This research note provides an overview of business corruption in China, placing it in a context that takes into account various political, economic, legal and cultural elements. More specifically, it examines corporate ownership and structure in China, identifies sources of corruption, and analyses the impact of corruption on the country's social and economic stability. The note closes with a set of recommendations for countering business corruption in China.

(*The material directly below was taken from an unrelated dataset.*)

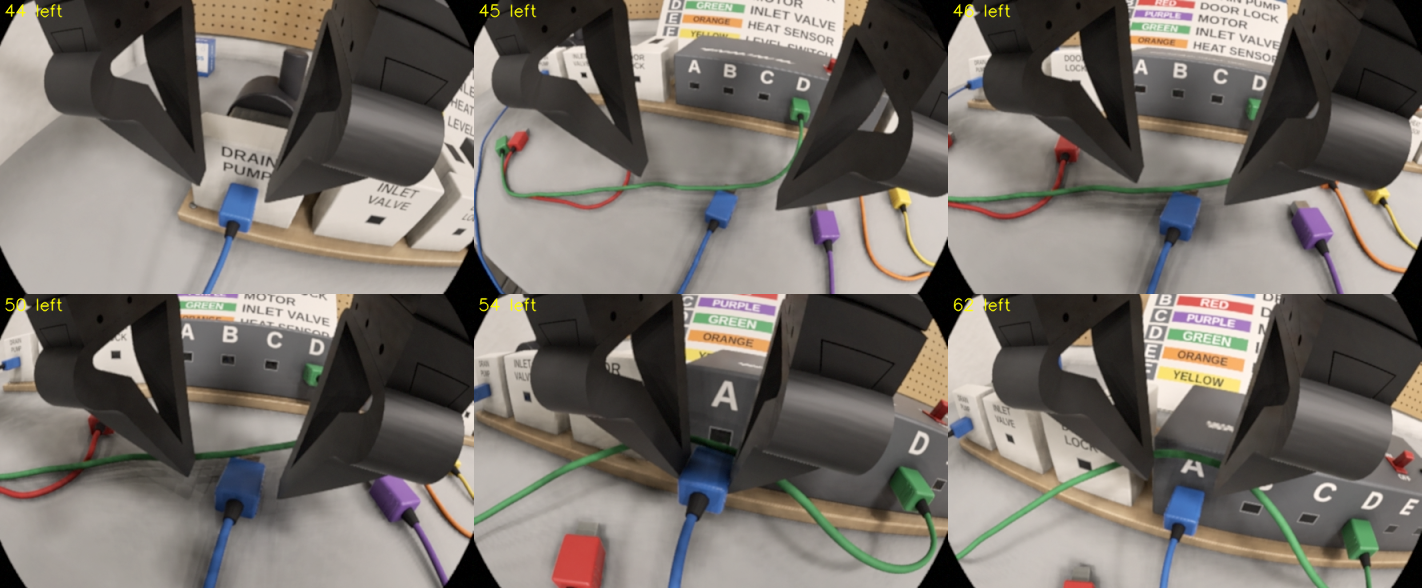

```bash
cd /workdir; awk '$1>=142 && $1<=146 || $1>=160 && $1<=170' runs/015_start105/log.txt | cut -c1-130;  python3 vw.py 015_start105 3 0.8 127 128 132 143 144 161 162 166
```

Corporate Ownership and Structure in China

Following widespread embrace of the values of a socialist market economy, it was decided in 1997 by the 15th National Congress of the Communist Party of China that the reform to a modern enterprise system should be accelerated. This was enacted through transformation of large and medium SOEs into corporations because their present structure was believed to have hindered China's economic performance.1 The ownership rights of SOEs were exercised by administrative departments of different levels of government, which meant that the true owners of SOEs, ie, the state or "the people as a whole", had no opportunity to use stock market mechanisms or to have a real presence in the decision-making organ, resulting in a system of governance that was impotent by modern corporate standards.2
1 Wei, Yuwa (2003) "An Overview of Corporate Governance in China", Syracuse Journal of International Law and Commerce, 30(1): 23-48.
2 Ibid. The mechanism of modern corporate governance where shareholders with limited liability are the principals and the board and management of the company act as their agents remains the orthodoxy of their legal form.